Awal bulan ini, para eksekutif dari beberapa perusahaan teknologi besar paling berpengaruh bertemu dengan pemerintahan Biden untuk membahas strategi menghadapi krisis yang akan datang yang disebabkan oleh pelatihan kecerdasan buatan yang intensif energi.

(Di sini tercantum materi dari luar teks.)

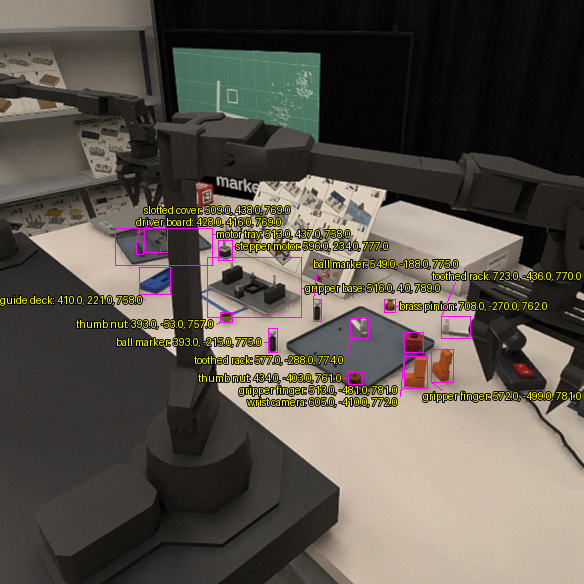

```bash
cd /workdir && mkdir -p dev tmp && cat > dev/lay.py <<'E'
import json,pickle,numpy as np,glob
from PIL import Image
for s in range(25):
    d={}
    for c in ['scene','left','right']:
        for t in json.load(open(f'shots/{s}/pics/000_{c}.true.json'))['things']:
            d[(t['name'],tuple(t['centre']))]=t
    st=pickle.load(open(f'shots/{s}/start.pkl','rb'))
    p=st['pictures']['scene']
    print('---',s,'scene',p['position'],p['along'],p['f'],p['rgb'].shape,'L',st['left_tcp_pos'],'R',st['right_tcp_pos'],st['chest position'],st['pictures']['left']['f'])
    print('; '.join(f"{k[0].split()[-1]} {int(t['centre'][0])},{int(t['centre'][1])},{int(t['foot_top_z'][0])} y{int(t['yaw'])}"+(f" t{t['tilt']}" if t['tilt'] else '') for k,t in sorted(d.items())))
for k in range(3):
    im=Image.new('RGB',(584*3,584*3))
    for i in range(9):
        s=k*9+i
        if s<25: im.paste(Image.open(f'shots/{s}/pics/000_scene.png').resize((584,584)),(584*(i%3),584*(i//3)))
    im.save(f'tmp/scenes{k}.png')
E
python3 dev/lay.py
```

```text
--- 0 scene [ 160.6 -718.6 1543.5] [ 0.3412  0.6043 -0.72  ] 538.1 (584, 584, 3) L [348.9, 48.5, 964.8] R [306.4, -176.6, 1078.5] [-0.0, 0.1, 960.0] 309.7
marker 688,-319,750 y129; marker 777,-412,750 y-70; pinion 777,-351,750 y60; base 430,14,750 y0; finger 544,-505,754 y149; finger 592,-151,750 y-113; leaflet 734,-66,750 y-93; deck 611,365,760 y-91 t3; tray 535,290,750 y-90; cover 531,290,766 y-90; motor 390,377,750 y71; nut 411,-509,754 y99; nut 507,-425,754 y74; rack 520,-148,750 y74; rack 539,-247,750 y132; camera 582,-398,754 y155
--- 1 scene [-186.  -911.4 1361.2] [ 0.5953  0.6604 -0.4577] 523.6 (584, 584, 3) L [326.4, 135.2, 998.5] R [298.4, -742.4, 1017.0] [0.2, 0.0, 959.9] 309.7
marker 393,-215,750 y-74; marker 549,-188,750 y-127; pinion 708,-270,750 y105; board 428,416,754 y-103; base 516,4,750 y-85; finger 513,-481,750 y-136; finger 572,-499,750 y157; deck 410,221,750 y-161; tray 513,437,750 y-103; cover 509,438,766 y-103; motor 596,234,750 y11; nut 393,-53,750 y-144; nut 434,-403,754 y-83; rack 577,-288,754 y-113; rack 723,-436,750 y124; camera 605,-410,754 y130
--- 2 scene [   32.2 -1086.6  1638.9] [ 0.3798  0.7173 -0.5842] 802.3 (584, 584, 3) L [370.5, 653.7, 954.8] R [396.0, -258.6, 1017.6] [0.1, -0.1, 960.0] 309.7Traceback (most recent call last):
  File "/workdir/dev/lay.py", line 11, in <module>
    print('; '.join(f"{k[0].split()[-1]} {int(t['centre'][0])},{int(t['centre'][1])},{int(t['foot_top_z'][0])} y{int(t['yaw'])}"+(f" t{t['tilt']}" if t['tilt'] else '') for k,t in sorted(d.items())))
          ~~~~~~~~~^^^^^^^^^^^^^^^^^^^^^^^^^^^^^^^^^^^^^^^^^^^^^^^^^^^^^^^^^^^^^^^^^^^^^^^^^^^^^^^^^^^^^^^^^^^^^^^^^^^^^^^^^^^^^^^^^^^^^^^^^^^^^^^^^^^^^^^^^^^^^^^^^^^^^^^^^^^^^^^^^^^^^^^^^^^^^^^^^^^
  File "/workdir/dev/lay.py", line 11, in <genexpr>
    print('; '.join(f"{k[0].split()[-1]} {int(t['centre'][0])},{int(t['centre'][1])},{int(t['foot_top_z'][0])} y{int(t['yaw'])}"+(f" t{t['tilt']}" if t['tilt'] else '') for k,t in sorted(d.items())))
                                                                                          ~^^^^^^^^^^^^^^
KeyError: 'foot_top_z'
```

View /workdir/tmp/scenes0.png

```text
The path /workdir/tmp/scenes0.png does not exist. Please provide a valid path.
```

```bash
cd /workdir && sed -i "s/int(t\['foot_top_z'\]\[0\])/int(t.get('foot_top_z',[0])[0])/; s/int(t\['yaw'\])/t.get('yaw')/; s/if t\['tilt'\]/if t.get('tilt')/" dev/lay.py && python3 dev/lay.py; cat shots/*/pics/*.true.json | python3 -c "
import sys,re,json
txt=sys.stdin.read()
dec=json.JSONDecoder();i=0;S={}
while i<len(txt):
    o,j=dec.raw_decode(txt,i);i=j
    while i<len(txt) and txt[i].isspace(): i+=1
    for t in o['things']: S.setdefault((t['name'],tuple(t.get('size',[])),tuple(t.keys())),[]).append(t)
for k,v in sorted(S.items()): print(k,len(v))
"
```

Kepala Staf Gedung Putih Jeff Zients, Penasihat Ekonomi Nasional Lael Brainard, Penasihat Iklim Nasional Ali Zaidi, Penasihat Senior Presiden untuk Kebijakan Iklim Internasional John Podesta dan pejabat pemerintah lainnya bertemu dengan banyak pemimpin industri teknologi, termasuk Presiden Alphabet Ruth Porat, Amazon Web Kepala Eksekutif Layanan CEO Matt Garman dan CEO OpenAI Sam Altman.
Ini bukan pertama kalinya pemerintahan Biden bermitra dengan perusahaan-perusahaan besar untuk mengatasi masalah energi sambil menyusun kebijakan yang meniadakan upaya mereka sendiri untuk memperkuat basis industri dan energi AS.
OpenAI gembira karena pemerintahan Biden mengumumkan rencana untuk berinvestasi dalam proyek infrastruktur pusat data setelah diskusi tersebut. Sebagai tanggapan, OpenAI mengatakan kepada CNBC bahwa perusahaan “menghargainya[s] gedung Putih [for] Diselenggarakannya pertemuan ini mengakui prioritas infrastruktur dalam menciptakan lapangan kerja, membantu memastikan bahwa manfaat kecerdasan buatan didistribusikan secara luas, dan memastikan bahwa Amerika Serikat terus menjadi yang terdepan dalam inovasi kecerdasan buatan.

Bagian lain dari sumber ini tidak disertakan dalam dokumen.